What is the systemic circuit? [Mammal heart]
Longer than the pulmonary circuit, the heart’s left half pumps oxygenated blood to tissues where oxygen is used and carbon dioxide forms in aerobic respiration. Blood gives up oxygen and picks up carbon dioxide at tissues, then flows to the heart’s right half.
List the functions of blood.
- Fluid connective tissue.
- Carries oxygen, nutrients, and other solutes to cells and picks up their metabolic wastes and secretions (including hormones).
- Helps stabilize internal pH.
- Highway for cells and proteins that protect and repair tissues.
- [Birds and Mammals] Helps keep body temperature within tolerable limits by moving excess heat to skin.
What dictates blood volume and how much does the average human have?
Body size and concentration of water and solutes dictate the blood volume, the average-sized human has about 5 litres of blood (6-8% of total body weight).
What is Plasma?
The fluid portion of blood, it’s cellular portion consists of blood cells and platelets that arise from stem cells in bone marrow.

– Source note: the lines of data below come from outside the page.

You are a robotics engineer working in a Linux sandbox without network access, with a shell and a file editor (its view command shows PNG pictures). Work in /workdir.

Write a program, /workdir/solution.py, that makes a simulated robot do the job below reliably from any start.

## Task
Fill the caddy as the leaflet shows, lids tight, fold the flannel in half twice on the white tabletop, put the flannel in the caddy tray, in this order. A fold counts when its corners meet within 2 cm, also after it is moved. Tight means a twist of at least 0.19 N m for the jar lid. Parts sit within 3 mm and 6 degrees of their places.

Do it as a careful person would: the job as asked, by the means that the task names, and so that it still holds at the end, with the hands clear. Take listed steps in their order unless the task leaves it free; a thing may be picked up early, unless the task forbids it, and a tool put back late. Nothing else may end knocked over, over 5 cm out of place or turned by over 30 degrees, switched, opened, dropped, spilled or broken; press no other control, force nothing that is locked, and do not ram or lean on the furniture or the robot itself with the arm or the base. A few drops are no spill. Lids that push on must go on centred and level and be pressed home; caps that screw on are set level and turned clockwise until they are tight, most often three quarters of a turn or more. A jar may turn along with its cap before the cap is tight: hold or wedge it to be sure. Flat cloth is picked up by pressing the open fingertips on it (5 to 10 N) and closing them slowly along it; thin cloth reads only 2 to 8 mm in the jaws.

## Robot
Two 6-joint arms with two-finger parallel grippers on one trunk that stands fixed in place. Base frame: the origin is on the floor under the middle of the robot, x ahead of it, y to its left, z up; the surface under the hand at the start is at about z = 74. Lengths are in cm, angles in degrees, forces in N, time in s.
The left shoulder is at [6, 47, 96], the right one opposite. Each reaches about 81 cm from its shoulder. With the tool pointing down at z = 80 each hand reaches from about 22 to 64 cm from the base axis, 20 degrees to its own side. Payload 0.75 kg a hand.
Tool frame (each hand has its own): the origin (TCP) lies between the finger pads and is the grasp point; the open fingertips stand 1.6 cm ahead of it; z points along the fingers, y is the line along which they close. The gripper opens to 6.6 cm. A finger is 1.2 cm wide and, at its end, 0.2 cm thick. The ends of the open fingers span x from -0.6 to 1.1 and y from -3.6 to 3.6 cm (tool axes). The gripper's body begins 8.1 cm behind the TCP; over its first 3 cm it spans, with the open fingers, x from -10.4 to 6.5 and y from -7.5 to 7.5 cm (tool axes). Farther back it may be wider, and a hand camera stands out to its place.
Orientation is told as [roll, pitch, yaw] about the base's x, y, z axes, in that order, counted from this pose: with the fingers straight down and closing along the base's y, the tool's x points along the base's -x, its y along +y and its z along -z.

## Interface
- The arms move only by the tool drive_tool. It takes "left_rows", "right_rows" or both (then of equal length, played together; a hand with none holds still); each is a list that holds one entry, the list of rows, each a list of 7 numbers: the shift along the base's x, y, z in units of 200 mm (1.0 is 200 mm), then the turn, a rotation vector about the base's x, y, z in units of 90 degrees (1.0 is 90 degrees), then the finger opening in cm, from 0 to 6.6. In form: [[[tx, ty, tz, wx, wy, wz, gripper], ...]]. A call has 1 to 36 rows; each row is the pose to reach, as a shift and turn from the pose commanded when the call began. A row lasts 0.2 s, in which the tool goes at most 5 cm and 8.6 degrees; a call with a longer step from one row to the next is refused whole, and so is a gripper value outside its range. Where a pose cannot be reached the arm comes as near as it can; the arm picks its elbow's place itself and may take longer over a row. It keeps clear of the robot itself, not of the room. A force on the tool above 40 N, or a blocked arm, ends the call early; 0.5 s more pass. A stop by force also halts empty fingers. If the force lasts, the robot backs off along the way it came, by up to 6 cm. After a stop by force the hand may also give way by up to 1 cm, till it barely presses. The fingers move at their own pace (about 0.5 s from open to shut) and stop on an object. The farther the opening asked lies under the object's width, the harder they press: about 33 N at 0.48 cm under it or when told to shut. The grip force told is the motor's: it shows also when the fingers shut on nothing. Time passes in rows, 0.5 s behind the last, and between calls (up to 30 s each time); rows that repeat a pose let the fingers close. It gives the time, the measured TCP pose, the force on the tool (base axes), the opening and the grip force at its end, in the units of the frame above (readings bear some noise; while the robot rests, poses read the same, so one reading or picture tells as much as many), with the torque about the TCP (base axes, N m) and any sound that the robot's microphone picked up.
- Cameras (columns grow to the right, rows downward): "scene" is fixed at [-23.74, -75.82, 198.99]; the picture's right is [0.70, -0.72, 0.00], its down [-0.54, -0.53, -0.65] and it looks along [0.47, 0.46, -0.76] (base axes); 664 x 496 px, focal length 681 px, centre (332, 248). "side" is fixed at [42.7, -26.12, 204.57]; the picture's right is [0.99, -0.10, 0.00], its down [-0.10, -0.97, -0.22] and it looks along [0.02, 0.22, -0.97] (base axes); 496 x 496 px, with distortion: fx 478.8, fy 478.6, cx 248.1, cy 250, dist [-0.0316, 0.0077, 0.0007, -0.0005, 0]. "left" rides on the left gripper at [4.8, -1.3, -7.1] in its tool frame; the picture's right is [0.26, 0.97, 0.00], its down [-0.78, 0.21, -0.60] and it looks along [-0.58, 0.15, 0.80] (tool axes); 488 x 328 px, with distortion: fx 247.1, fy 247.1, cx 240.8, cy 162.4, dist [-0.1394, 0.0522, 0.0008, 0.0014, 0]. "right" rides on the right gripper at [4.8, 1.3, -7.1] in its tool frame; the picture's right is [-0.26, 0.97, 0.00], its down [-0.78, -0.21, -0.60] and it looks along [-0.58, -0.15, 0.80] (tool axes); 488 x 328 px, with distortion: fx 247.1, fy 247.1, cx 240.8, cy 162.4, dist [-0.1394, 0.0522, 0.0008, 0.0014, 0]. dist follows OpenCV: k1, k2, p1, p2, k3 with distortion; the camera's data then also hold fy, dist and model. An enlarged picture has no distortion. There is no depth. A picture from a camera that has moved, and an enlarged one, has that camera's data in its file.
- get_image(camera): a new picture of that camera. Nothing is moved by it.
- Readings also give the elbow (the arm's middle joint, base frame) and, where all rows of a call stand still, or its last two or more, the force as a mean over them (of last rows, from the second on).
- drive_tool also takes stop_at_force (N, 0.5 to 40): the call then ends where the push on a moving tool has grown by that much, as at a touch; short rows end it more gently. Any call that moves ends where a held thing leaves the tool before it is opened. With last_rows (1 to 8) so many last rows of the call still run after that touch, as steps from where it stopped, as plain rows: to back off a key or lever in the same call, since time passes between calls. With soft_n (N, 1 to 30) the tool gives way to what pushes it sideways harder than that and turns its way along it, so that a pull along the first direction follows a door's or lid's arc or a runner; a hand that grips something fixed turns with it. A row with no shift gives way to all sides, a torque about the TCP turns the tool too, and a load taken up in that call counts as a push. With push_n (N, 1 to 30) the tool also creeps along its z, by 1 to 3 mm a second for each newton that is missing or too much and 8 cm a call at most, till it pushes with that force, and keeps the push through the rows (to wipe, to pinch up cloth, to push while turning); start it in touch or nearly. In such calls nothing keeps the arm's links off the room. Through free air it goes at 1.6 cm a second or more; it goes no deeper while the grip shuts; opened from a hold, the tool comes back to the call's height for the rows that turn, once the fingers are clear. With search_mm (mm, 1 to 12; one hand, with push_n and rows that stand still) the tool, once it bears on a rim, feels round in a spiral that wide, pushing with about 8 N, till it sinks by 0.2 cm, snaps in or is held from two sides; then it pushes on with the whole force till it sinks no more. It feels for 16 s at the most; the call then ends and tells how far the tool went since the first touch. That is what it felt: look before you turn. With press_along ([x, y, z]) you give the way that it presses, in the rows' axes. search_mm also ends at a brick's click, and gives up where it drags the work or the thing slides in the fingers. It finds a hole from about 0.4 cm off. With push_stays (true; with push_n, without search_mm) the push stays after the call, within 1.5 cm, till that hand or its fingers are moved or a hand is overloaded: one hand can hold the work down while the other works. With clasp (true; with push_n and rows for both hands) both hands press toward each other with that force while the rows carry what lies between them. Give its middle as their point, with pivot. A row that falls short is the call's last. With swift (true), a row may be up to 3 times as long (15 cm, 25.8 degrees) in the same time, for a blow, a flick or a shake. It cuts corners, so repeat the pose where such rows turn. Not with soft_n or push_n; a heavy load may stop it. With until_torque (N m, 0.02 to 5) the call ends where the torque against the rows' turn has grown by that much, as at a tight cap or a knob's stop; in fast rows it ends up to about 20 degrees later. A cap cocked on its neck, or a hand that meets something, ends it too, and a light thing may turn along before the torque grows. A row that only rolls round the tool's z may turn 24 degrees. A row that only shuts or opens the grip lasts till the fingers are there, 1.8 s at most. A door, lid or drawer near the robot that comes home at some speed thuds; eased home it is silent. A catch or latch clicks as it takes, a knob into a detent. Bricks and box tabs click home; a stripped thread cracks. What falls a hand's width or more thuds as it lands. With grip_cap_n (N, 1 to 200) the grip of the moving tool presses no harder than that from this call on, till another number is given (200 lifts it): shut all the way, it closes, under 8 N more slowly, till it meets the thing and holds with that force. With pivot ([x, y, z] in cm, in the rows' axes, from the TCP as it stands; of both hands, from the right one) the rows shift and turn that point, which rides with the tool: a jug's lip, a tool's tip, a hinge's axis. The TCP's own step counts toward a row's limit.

50-60% of the blood’s total volume is plasma, and the plasma is 90% water. It’s a transport medium for blood cells and platelets, as well as a solvent for hundreds of different plasma proteins and other molecules/ions.
What is a Stem Cell?
An unspecialized cell that retains a capacity for mitotic cell division. Some portion of its daughter cells divide and differentiate into specialized cell types.
What are Red Blood Cells?
Erythrocytes, or red blood cells, transport oxygen from lungs to aerobically respiring cells and carry carbon dioxide wastes from them. Mammals lose their red blood cell nucleus when they mature, becoming flexible disks with a depression in the centre. Oxygen binds to the hemoglobin, which when stored takes up 98% of the human red blood cell. It is what makes the blood appear red.
A mature red blood cell has enough sugars and other molecules to live about 120 days.
What is a Cell Count?
A measure of the quantity of cells of one type per cubic millimeter of blood.
What are White Blood Cells?
Leukocytes, white blood cells, function in daily housekeeping activities and in defense. Some are phagocytes that engulf damaged, dead, or dying cells, or “nonself” chemicals. Some types sound alarms when viruses, bacteria, or other pathogens attack the body. They can differ in size, nuclear shape, and staining traits. Their numbers fluctuate with levels of activity and state of health. B cells and T cells are specialized for immune response.
What are Platelets?
Megakaryocytes are ten to fifteen times bigger than other blood cells that form in bone marrow, and they break up into platelets which are membrane-wrapped fragments of cytoplasm. One formed, a platelet can last five to nine days. They release substances that initiate blood clotting when activated.
What are Red Blood Cell Disorders?
Two few red blood cells or deformed one result in anemias. Oxygen delivery slows and metabolism falters.
Polycythemia is a condition in which there are too many red blood cells. It makes blood more viscous and elevates blood pressure.
What are White Blood Cell Disorders?
Epstein-Barr virus causes infectious mononucleosis, in which too many monocytes and lymphocytes form. It causes fatigue, muscle aches, low-grade fever, and sore throats.
What is Agglutination?
A normal defense response where proteins called antibodies bind foreign cells and make them form clumps that attract phagocytes. It’s important for blood donors to be the same blood type of the recipient, so that the body doesn’t attack the donated blood.
What is ABO Blood Typing?
A method of analyzing variations in one type of self marker on red blood cells. There are two markers, and the presence of them determines if you have A, B, AB, or O (no markers present).